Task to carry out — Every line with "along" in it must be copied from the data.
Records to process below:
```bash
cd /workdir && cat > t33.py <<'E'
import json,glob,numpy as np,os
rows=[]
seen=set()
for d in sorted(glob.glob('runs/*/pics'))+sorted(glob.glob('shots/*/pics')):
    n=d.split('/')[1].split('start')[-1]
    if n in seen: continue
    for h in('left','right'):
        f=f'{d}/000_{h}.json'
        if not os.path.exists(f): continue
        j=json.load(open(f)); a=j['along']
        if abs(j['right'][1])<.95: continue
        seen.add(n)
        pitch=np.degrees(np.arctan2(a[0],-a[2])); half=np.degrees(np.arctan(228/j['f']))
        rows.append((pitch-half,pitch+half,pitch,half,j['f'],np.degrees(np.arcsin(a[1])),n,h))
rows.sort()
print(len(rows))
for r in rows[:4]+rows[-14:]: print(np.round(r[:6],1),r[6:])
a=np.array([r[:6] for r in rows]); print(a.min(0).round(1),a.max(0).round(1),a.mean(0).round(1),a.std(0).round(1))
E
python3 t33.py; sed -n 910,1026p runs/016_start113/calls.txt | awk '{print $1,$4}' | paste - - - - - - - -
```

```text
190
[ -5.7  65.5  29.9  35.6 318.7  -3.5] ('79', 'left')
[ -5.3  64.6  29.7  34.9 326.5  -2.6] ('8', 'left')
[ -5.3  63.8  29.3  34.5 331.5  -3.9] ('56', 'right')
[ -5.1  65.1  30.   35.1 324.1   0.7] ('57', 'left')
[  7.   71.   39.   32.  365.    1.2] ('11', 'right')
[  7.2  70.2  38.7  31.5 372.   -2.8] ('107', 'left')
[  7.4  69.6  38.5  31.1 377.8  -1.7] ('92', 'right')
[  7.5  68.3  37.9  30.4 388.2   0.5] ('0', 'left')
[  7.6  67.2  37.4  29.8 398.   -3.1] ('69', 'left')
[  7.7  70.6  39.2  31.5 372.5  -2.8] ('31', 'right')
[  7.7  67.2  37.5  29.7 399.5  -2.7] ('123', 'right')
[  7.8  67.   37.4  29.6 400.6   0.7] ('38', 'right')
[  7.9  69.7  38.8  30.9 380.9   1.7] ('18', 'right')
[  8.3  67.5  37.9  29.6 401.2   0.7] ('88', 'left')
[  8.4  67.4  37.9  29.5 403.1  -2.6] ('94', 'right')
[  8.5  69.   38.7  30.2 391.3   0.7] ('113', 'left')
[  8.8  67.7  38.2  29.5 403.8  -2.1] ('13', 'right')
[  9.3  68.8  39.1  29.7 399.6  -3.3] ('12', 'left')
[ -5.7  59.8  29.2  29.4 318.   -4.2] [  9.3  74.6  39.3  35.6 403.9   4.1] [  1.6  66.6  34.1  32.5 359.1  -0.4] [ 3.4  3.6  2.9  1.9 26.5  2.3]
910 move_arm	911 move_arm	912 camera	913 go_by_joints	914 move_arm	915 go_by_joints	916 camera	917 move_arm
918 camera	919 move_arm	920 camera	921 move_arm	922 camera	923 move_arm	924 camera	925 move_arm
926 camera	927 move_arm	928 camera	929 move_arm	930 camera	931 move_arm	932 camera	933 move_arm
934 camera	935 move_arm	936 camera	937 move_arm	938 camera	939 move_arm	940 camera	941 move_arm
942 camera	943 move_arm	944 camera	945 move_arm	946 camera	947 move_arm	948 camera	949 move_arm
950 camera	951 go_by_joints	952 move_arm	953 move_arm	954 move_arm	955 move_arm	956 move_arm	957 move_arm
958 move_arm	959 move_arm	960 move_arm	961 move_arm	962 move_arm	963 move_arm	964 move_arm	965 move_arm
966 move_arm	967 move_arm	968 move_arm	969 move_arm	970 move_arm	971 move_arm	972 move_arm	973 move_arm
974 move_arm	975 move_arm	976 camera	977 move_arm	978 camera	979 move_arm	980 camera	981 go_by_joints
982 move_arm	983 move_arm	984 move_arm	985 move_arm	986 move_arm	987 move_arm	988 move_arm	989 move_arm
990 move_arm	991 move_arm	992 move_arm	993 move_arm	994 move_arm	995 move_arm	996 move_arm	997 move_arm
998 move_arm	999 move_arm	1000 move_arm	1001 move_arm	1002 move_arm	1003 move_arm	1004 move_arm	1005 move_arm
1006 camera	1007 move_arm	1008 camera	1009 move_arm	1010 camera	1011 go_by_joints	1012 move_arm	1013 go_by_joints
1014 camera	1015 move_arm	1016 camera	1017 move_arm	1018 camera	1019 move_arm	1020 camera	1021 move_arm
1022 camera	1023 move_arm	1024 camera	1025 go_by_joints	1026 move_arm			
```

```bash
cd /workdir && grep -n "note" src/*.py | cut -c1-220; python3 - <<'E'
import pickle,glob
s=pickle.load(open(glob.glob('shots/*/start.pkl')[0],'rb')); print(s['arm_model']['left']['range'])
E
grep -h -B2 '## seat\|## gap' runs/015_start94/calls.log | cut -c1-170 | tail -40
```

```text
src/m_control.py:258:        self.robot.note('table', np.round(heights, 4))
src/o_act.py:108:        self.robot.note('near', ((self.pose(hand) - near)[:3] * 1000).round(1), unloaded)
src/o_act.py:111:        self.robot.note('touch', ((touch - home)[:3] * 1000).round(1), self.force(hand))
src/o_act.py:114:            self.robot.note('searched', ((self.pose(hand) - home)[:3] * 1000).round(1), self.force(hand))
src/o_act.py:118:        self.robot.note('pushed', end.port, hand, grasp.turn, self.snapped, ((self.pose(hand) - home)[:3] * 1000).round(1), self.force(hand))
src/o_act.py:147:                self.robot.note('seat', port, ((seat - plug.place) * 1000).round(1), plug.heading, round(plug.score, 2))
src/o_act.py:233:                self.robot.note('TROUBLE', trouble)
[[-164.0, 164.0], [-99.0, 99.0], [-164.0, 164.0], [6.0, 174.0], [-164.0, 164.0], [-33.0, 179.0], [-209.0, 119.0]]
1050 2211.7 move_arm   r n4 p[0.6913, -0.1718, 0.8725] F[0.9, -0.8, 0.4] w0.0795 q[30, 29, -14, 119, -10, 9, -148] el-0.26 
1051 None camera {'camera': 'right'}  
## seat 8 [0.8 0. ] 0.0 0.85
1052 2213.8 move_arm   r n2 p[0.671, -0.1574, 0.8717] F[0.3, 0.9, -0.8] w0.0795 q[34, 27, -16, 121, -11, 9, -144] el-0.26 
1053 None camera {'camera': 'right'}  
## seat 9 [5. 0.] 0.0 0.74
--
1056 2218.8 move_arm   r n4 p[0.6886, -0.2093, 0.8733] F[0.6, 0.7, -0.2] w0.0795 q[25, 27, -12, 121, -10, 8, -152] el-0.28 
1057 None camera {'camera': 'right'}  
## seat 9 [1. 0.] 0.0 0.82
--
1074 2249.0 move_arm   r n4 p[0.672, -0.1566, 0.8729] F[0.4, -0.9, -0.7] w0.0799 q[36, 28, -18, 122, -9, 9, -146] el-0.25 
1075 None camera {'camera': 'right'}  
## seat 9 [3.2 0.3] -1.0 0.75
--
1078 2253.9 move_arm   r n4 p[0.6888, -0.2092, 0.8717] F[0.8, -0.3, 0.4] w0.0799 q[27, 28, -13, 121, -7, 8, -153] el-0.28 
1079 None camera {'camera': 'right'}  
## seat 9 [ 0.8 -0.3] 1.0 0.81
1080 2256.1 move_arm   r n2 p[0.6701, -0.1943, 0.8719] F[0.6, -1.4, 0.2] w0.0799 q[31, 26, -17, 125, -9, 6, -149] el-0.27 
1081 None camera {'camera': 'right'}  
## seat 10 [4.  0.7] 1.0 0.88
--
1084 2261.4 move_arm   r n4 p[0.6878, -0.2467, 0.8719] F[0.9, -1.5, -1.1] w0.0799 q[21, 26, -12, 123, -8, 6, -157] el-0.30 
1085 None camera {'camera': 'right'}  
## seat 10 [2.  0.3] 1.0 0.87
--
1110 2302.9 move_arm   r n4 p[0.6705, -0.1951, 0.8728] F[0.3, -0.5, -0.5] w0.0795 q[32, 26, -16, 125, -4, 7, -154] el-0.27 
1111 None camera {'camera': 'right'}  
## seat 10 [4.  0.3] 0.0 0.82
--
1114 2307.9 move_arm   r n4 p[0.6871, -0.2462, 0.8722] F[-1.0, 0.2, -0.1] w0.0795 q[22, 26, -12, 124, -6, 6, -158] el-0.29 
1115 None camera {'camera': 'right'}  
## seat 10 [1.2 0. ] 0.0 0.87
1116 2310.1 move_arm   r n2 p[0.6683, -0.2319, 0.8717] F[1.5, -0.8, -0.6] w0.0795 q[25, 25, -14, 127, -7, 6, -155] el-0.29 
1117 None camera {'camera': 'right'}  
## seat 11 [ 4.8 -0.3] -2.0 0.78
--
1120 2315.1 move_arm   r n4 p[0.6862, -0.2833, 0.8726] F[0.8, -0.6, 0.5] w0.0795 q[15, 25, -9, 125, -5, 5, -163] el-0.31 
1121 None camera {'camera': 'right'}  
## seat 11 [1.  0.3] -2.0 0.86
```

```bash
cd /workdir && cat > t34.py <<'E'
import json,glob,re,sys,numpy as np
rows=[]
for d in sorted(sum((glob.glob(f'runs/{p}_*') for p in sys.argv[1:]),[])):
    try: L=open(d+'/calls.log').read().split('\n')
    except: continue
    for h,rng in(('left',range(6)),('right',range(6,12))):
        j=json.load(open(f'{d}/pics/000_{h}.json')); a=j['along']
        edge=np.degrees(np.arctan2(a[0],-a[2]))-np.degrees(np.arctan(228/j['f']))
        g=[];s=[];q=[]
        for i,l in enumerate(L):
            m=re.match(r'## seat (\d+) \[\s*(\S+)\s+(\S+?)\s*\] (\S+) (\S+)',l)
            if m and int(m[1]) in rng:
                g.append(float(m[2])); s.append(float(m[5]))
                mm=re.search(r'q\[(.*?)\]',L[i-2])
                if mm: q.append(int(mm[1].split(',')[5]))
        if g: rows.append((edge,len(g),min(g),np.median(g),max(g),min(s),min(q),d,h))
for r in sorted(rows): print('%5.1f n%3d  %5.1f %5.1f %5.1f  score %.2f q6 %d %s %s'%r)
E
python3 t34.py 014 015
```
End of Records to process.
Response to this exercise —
        j=json.load(open(f)); a=j['along']
        j=json.load(open(f'{d}/pics/000_{h}.json')); a=j['along']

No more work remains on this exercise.